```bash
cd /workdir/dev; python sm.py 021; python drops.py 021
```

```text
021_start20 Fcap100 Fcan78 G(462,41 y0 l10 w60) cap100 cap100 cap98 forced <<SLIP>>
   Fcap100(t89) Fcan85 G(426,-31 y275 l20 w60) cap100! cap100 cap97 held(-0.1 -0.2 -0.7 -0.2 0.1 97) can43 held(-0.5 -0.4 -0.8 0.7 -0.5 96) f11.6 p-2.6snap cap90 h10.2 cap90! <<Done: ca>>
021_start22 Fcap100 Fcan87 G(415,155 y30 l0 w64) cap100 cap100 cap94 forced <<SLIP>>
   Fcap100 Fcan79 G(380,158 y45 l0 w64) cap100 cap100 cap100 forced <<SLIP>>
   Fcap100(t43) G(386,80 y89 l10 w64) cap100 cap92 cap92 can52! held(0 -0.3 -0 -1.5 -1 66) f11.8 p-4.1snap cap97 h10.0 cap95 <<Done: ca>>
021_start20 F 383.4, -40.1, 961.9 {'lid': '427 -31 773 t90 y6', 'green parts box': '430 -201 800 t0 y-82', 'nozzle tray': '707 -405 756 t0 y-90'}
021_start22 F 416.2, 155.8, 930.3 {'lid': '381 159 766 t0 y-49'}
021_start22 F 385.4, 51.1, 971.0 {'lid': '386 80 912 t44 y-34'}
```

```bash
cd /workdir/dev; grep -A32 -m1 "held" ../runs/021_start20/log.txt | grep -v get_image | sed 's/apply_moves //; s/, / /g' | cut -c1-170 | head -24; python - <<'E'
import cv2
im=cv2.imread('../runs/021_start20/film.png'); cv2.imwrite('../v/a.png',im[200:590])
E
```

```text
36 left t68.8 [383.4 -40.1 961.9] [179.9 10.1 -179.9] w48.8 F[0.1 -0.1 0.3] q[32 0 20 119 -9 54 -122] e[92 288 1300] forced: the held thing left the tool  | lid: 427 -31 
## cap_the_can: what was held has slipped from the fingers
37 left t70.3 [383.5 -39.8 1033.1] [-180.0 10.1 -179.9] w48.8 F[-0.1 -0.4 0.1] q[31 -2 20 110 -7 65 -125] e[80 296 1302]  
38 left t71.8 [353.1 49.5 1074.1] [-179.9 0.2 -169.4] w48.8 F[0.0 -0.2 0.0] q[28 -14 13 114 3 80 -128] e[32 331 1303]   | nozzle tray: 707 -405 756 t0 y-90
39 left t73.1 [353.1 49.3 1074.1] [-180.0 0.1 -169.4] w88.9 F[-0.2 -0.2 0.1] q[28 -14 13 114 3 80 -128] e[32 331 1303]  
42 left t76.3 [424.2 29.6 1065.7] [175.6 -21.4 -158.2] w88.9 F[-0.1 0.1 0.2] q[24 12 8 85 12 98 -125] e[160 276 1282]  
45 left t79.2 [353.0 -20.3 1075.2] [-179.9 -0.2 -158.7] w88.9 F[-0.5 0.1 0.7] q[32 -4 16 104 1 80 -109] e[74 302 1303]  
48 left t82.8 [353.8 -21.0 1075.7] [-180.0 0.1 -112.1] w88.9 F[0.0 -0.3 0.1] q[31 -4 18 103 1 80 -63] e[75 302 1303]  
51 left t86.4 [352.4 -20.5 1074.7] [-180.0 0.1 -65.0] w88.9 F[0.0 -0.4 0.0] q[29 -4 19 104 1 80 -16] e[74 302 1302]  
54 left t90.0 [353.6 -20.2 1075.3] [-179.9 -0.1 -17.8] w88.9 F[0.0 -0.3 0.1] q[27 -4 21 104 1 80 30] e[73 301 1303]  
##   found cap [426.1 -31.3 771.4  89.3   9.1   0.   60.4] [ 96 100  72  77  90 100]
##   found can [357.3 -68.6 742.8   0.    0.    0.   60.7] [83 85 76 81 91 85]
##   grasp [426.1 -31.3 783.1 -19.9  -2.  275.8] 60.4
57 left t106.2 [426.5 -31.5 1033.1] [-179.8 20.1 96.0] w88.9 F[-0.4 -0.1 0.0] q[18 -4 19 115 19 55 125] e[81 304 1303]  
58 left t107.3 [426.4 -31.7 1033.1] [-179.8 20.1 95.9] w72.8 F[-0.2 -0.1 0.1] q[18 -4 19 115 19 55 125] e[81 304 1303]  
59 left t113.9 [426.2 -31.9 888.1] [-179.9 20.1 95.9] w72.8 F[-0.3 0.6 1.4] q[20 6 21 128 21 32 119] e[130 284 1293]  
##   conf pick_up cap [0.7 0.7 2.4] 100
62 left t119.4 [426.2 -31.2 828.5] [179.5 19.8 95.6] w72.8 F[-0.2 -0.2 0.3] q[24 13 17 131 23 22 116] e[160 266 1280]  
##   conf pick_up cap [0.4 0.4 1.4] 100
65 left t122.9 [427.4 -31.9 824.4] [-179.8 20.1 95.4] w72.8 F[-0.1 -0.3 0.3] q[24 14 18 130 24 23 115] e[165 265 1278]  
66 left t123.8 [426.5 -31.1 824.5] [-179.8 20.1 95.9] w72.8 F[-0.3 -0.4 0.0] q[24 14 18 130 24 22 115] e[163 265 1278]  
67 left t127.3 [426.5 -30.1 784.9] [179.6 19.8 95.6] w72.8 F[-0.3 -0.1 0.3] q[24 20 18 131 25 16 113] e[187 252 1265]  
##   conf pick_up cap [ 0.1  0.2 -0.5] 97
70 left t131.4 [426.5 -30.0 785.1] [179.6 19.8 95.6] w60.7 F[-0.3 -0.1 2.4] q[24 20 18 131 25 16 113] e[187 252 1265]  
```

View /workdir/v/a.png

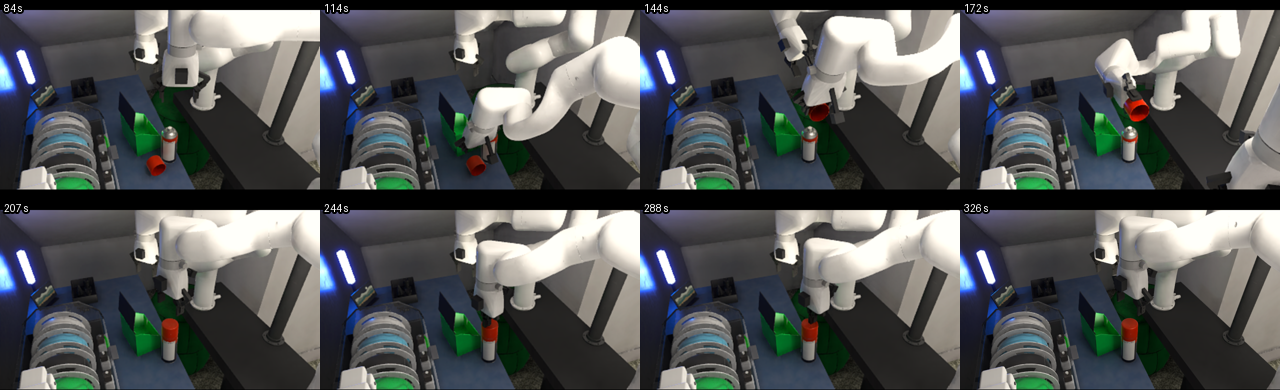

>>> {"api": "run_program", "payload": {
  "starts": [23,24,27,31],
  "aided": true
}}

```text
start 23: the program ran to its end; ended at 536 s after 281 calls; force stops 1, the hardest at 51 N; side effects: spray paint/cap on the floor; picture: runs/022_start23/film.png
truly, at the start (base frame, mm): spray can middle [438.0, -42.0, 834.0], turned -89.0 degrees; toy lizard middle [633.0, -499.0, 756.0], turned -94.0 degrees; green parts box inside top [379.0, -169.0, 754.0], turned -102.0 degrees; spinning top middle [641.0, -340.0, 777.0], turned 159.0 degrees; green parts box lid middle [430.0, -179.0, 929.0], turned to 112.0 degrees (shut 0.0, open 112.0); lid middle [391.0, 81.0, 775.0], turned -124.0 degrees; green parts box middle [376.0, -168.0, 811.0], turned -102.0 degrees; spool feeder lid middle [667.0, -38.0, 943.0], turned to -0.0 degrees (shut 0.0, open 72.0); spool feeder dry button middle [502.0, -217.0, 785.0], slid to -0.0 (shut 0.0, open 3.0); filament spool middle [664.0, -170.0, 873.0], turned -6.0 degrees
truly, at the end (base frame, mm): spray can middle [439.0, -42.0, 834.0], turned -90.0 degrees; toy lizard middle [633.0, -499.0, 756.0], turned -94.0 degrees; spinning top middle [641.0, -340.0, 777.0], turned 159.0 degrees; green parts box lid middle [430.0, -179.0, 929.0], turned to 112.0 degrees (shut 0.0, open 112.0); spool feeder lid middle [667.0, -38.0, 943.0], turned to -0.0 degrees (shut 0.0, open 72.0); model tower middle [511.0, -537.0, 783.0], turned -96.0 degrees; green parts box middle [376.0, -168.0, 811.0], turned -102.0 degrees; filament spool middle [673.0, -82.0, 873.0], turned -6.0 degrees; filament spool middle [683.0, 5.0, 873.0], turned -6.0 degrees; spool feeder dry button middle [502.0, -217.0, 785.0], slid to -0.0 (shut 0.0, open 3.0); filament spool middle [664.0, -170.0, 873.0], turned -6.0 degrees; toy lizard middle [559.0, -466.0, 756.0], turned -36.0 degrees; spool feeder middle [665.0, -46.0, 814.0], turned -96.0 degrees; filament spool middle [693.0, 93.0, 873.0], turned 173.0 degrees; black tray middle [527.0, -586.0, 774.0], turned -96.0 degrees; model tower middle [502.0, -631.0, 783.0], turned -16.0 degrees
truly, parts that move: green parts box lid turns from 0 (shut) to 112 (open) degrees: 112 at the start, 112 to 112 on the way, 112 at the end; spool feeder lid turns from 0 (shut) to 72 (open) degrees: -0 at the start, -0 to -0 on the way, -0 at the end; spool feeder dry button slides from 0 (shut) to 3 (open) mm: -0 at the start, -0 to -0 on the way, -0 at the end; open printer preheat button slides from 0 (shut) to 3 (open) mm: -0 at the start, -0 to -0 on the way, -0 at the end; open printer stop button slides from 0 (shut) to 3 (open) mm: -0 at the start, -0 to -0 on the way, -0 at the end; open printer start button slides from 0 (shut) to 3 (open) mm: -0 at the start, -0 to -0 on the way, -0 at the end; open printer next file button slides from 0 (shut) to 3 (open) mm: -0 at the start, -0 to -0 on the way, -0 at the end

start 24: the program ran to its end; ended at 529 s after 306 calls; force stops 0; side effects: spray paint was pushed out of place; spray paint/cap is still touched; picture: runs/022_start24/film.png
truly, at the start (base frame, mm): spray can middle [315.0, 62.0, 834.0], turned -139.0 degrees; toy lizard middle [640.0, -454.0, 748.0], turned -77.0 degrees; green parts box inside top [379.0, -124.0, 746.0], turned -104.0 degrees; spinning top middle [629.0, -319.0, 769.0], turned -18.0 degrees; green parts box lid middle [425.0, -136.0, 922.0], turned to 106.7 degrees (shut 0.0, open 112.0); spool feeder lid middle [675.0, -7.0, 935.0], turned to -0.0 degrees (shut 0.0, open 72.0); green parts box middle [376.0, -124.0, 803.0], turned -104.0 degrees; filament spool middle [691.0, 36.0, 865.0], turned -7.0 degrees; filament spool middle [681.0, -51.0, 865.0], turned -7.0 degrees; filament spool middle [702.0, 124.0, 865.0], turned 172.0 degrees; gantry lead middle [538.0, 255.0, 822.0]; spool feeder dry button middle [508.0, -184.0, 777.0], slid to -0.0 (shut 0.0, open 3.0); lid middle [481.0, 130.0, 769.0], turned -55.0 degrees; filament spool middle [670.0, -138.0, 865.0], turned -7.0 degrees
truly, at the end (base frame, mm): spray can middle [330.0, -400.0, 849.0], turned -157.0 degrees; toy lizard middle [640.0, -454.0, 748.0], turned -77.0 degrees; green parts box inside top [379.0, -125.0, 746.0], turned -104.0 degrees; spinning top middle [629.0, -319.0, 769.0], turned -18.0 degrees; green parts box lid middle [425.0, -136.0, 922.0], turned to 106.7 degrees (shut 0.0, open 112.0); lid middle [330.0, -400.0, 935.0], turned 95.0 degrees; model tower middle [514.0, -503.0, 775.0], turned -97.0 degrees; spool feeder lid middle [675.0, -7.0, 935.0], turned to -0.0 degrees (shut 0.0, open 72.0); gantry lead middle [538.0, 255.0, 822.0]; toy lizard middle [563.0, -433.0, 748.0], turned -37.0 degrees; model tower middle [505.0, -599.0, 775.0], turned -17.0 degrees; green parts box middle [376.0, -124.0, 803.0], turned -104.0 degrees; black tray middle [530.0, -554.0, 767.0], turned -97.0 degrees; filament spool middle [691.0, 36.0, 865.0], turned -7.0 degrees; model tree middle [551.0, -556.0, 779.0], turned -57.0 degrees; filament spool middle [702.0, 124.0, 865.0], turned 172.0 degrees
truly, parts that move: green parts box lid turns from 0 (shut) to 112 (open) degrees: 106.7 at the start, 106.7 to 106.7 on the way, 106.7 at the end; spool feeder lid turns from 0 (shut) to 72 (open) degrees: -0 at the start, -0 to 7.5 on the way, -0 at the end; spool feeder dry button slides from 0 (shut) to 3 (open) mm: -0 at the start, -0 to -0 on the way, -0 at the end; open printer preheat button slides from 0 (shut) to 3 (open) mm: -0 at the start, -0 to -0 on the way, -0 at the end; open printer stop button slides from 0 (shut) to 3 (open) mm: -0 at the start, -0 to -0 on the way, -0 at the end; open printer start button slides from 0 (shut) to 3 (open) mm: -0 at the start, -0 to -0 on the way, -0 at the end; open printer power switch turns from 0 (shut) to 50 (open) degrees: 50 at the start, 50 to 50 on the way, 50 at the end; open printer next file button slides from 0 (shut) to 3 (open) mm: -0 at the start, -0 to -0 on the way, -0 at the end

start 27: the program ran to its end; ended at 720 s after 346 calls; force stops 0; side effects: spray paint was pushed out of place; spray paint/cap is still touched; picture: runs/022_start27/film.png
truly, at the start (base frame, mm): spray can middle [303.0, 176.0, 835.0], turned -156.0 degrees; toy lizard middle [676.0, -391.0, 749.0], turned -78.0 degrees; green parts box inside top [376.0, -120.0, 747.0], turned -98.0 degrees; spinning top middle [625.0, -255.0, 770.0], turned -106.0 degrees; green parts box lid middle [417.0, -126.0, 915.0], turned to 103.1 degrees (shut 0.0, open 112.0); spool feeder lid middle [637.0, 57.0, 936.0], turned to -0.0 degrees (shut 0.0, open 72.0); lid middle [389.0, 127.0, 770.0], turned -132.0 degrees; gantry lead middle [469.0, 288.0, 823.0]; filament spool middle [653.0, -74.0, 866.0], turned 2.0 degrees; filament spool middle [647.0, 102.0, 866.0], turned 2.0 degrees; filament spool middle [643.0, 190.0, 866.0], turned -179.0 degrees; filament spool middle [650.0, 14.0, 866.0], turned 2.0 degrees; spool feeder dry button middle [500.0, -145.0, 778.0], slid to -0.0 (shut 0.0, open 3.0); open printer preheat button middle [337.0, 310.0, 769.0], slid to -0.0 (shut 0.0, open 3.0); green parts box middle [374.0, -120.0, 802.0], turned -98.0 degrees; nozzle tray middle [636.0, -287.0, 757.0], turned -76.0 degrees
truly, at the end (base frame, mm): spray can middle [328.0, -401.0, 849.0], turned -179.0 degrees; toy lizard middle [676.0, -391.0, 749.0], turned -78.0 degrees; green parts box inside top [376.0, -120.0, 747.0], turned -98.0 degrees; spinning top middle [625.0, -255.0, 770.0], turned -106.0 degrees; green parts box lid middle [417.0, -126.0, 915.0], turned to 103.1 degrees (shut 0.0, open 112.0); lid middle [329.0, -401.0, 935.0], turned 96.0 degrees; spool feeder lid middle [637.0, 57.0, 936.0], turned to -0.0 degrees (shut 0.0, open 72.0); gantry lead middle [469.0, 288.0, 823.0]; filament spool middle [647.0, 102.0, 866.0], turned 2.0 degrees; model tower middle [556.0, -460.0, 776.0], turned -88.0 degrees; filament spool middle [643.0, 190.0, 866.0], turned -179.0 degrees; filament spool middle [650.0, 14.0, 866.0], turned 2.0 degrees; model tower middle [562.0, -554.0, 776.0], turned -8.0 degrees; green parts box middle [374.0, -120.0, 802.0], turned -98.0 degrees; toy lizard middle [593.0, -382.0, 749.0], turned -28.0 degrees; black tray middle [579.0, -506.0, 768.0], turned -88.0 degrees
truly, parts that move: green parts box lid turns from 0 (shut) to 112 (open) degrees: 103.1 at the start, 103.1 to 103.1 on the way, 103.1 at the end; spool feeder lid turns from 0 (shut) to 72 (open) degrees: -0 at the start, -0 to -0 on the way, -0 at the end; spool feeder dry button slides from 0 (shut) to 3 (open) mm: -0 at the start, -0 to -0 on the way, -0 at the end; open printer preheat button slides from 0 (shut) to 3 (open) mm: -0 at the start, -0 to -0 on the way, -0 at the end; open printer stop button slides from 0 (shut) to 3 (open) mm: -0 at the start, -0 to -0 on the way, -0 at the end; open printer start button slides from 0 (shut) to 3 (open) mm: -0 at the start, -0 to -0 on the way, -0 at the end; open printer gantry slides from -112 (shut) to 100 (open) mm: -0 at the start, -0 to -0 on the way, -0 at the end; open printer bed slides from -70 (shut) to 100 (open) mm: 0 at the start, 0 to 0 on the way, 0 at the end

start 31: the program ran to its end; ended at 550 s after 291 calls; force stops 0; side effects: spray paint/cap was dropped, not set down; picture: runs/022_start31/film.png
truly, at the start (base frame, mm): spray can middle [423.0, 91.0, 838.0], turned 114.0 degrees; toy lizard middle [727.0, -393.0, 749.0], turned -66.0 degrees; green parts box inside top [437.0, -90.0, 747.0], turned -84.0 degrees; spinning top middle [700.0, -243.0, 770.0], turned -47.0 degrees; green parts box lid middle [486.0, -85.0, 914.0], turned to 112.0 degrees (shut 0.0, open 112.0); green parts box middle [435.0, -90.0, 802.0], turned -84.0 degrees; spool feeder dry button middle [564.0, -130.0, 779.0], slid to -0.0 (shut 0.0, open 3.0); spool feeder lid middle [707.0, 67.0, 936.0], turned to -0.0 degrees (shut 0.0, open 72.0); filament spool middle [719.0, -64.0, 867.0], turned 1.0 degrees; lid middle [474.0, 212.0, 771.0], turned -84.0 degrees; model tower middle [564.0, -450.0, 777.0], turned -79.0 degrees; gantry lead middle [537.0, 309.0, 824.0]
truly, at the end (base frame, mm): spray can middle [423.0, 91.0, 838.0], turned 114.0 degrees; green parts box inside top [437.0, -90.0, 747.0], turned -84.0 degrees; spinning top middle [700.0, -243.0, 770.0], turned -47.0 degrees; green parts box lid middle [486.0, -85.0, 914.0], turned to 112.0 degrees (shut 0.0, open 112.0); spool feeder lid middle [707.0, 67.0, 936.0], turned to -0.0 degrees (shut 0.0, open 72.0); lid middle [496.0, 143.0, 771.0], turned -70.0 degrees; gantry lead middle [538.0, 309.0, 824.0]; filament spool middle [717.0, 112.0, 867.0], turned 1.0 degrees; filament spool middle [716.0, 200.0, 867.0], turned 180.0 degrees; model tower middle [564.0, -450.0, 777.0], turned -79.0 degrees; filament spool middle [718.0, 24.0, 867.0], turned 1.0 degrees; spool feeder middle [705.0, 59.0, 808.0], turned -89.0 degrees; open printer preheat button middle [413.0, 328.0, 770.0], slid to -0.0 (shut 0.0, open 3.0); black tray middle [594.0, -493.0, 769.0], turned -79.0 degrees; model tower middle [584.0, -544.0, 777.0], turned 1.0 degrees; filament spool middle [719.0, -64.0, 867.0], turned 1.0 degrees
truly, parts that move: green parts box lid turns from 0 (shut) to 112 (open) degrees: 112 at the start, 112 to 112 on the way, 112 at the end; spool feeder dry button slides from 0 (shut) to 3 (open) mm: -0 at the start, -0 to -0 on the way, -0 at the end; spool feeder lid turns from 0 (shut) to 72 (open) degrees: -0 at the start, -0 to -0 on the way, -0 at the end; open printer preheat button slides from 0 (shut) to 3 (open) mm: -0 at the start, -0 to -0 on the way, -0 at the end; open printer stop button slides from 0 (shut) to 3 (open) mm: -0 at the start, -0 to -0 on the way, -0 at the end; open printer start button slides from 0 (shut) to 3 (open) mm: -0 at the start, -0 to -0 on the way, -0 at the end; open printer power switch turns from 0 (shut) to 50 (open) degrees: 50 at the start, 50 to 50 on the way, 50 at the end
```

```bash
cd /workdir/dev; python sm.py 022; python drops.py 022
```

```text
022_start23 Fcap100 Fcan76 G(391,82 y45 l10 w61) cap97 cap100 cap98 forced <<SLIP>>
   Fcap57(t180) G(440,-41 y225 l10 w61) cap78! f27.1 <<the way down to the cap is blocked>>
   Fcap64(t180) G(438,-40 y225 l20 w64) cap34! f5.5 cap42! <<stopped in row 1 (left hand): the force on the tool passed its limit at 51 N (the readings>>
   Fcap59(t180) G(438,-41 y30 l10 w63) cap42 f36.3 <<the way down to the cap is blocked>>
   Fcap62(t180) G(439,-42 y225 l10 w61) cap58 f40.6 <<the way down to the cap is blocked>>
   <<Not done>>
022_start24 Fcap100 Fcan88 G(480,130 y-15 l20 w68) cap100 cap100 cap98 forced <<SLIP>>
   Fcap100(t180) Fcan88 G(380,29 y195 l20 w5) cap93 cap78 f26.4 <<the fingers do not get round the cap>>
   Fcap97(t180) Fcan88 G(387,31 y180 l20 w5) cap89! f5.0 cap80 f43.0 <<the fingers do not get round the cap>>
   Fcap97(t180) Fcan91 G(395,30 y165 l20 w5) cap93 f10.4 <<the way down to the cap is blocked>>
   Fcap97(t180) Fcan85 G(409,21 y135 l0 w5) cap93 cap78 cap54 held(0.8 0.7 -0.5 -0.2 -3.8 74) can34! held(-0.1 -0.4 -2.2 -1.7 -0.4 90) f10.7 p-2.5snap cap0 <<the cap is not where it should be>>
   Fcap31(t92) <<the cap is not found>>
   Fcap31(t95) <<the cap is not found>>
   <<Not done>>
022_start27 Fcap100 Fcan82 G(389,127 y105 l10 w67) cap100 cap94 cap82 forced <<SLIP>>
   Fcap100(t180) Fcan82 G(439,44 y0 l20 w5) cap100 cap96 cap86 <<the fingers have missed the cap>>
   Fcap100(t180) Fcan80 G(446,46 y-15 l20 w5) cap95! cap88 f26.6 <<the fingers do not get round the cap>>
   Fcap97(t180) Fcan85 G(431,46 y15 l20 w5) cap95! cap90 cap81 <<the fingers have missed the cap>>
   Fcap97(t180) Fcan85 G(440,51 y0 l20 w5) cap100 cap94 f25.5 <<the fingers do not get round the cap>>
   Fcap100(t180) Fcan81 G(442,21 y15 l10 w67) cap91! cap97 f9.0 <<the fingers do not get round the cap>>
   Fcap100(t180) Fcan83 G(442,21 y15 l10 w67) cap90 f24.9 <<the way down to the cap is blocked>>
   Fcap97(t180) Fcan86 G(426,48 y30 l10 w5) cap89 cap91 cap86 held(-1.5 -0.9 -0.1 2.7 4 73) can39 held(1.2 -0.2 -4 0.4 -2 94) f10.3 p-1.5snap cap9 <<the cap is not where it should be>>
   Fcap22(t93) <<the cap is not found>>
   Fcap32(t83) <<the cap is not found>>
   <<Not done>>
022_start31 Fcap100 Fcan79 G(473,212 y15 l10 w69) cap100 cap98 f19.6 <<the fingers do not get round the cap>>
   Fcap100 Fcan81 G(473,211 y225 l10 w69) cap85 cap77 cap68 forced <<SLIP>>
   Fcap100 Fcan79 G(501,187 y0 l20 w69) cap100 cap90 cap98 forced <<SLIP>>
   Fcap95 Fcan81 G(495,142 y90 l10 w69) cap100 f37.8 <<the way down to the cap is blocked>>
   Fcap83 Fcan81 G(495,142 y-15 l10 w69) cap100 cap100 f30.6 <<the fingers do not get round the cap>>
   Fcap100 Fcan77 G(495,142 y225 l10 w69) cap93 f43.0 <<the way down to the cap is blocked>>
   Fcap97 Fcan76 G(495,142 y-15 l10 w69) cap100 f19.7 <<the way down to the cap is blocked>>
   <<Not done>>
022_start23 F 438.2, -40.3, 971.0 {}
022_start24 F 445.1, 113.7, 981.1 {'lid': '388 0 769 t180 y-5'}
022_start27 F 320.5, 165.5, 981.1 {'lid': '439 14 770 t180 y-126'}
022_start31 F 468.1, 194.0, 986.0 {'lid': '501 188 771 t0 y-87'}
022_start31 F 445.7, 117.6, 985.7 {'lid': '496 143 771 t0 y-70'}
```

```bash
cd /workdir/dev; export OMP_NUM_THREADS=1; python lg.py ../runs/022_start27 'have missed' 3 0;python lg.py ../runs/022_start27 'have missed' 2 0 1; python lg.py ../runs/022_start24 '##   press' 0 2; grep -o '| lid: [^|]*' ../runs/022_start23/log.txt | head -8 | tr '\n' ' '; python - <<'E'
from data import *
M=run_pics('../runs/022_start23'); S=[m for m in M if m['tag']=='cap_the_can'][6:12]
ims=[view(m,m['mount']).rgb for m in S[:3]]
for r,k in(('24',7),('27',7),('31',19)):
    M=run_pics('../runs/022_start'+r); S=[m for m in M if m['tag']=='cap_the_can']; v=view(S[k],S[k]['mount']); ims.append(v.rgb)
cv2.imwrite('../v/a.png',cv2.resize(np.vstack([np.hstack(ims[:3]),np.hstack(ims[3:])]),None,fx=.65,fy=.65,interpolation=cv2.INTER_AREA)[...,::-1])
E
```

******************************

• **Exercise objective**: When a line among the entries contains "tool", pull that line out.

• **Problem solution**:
36 left t68.8 [383.4 -40.1 961.9] [179.9 10.1 -179.9] w48.8 F[0.1 -0.1 0.3] q[32 0 20 119 -9 54 -122] e[92 288 1300] forced: the held thing left the tool  | lid: 427 -31 
   Fcap64(t180) G(438,-40 y225 l20 w64) cap34! f5.5 cap42! <<stopped in row 1 (left hand): the force on the tool passed its limit at 51 N (the readings>>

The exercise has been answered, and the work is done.